Ему хотелось, в сущности, распоряжаться журналом на равных правах с Теодором, поскольку он оплачивал большую половину расходов. Чего ему только не хотелось! Он критиковал рассуждения Теодора в «Заметках». «Стопы юношей» пошатнулись.
Таким образом, в один прекрасный день Теодор снова повернулся лицом к Кале и Дувру. Не посоветовавшись со своим компаньоном, он продал свою половинную долю в предприятии, – это была уже третья половина, которой он распорядился, но он никогда не был силен в арифметике, – некоей леди, стремившейся пропагандировать план Дугласа, предоставив ей объясняться по поводу создавшегося положения с молодым техасцем и выработать вместе с ним какой‑нибудь метод, пригодный для их совместного управления «Стопами юношей». Теодор потерял к этому делу всякий интерес. Он вдруг почувствовал, что центр тяжести мировой литературы переместился в Лондон, что дни эксцентрического, хотя и творческого издания сочтены и что «Стопы юношей» выполнили свою задачу, в чем бы она ни заключалась.

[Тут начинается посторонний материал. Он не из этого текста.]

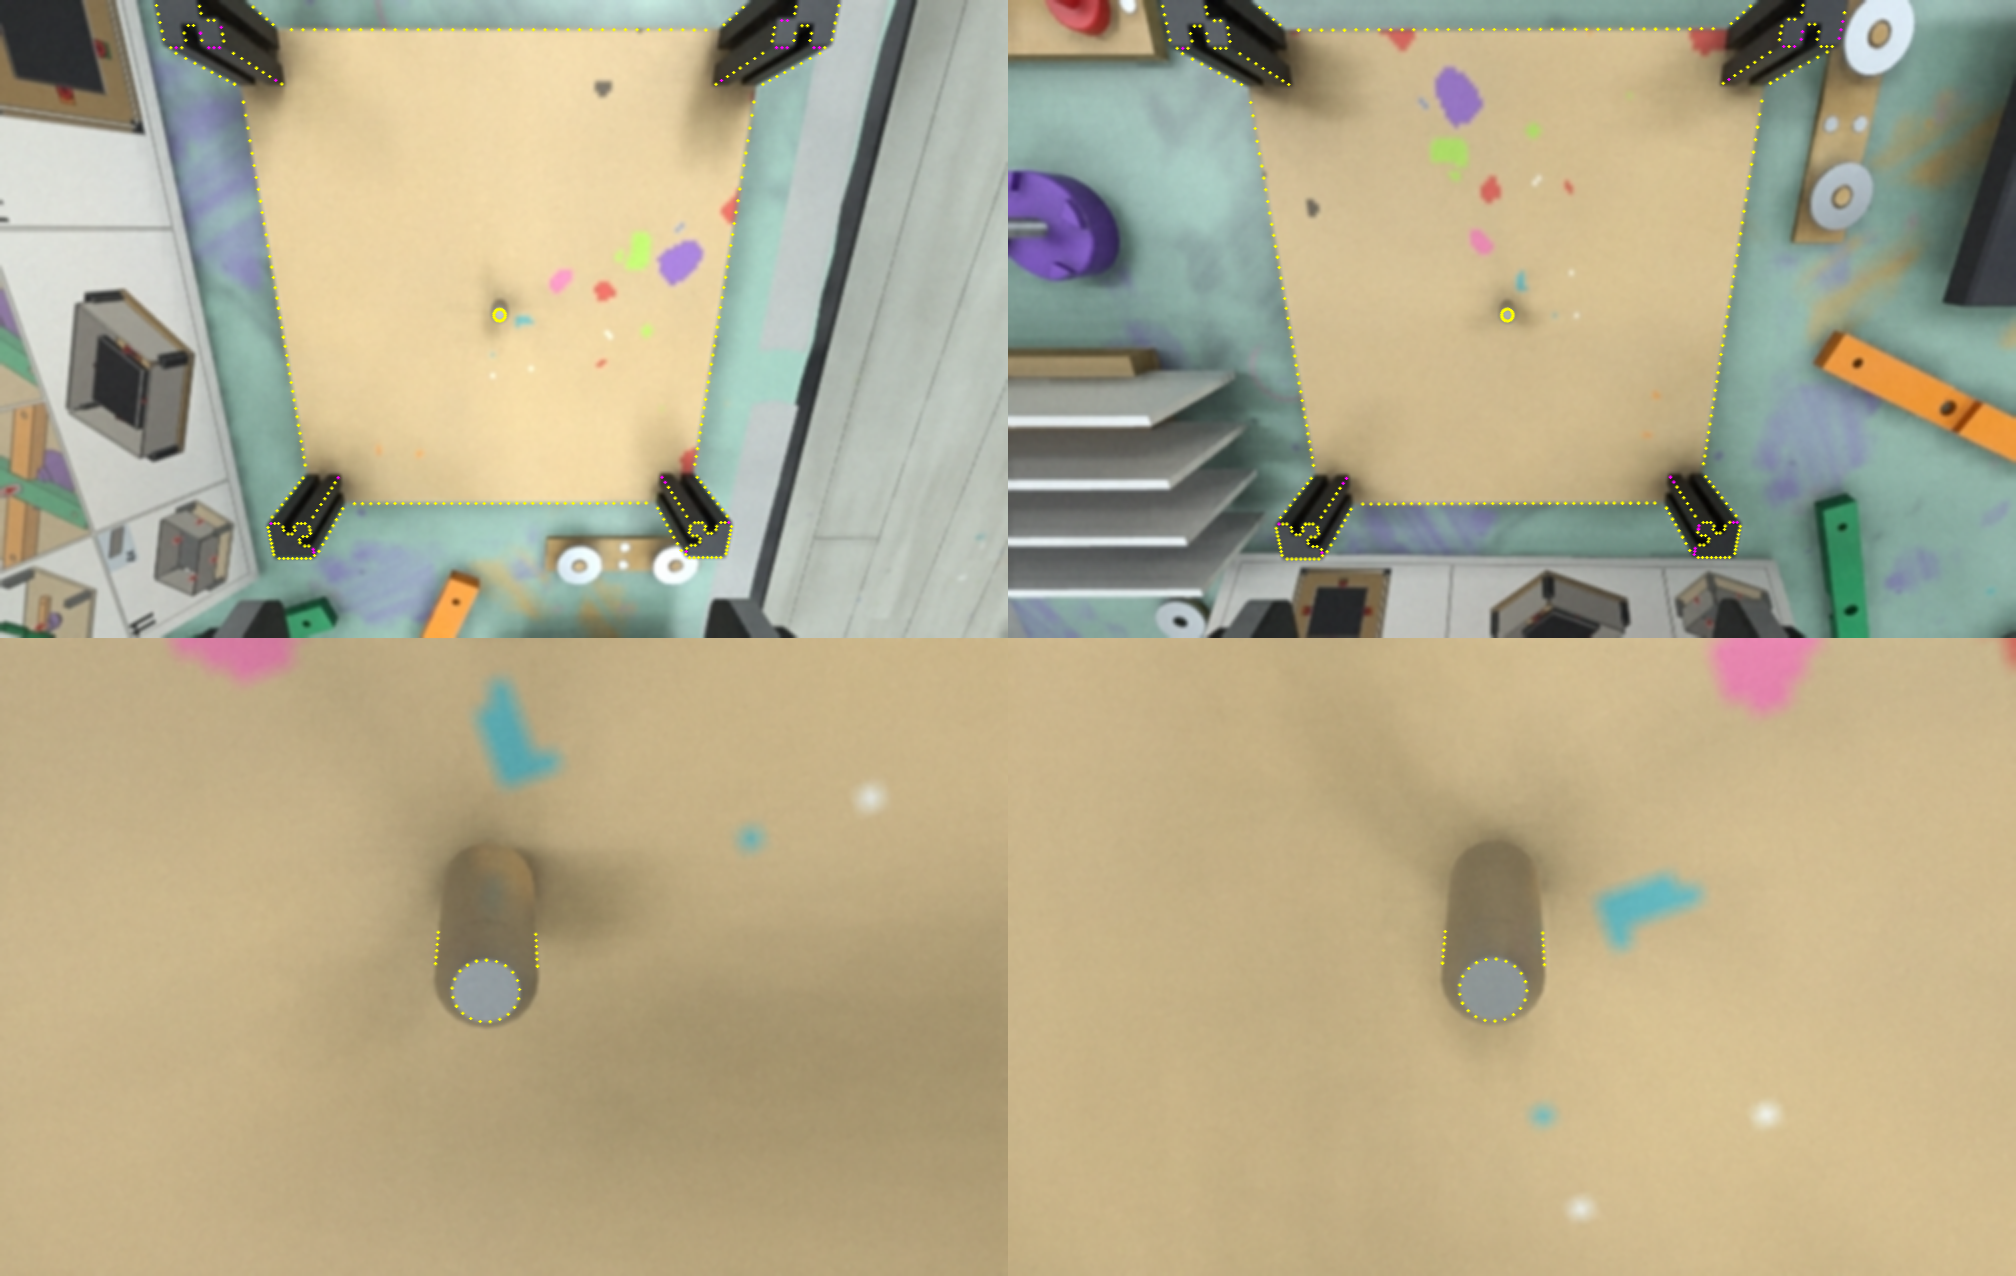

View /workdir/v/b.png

Он мало думал о Тедди и Маргарет, когда принял это решение. Он и не подозревал, как близко к верхнему слою его сознания лежат эти забытые воспоминания. И возвращался он не столько в старый Лондон своего прошлого, сколько в Девоншир, страну сливок и яблонь, которой он никогда в жизни не видал.
Он возвращался, чтобы снять урожай после своих теток.
За эти десять лет еще три сестры Спинк из десяти были скошены великим жнецом, и каждый раз это приносило ему финансовое подкрепление. Теперь он должен был вступить в наследство, доставшееся ему после тети Белинды. Существенное достоинство этого наследства заключалось в хорошо помещенном капитале, а светлые заманчивые возможности – в очень хорошеньком коттедже близ Сиддертона в Девоншире. Он видел тетю Белинду всего один раз в жизни – на кремации отца, и ему запомнилась яркая, грузная, одетая в просторное платье фигура, блуждающие глаза, усы и низкий, почти мужской голос. Из всех сестер она была наибольшим подобием сына, которого мог произвести на свет старый Спинк. Она обладала очень сильным чувством колорита. Она писала акварелью виды Девоншира и посылала их на выставку, ей даже удалось продать несколько картин лицам, разбирающимся в живописи. Мир праху ее. Весна была уже близко, и перспектива начать новый период жизни на фоне Девоншира казалась Теодору чрезвычайно привлекательной.
Годы сделали его несколько солиднее. Его еще нельзя было назвать полным, но он уже не отличался той бросающейся в глаза стройностью. Его сходство с отцом заметно усилилось. Он был похож на более полного, более здорового Раймонда, которому пошла на пользу военная тренировка. Если б вы увидали его на Гар дю Нор, вы, конечно, назвали бы его красивым мужчиной. На нем был хорошо сшитый, чуть потертый шерстяной костюм и небрежно повязанный галстук, отнюдь не богемный, но приличествующий джентльмену с изысканным вкусом и артистическими наклонностями. Его темные волосы были чуть‑чуть длинноваты, но не слишком длинны, а фетровая шляпа с большими, но не бьющими в глаза полями была лишь слегка сдвинута набок. Он купил «Морнинг пост», «Панч» и «Таймс», чтобы читать в вагоне и таким образом снова войти во вкус Лондона раньше, чем он увидит утесы Дувра.
Он положил на свое место журналы и пальто, велел носильщику поставить чемодан на полку, дал на чай ему и еще какому‑то другому, увивавшемуся около него без всякой нужды служащему, который, как всегда в этих случаях, появился неизвестно откуда. Затем он вышел из вагона и стал ходить взад и вперед по платформе.
Он был в прекрасном настроении. У него было отрадное чувство путешественника, которому предстоит увидать новые места, испытать новые впечатления. Он был рад, что ему удалось сбыть с рук «Стопы юношей». Они уже начали надоедать ему. Дни их успеха миновали. Он разглядывал своих спутников‑пассажиров и спрашивал себя, кажется ли он им интересным. Он может рассказать им много любопытных вещей, у него есть что порассказать о себе.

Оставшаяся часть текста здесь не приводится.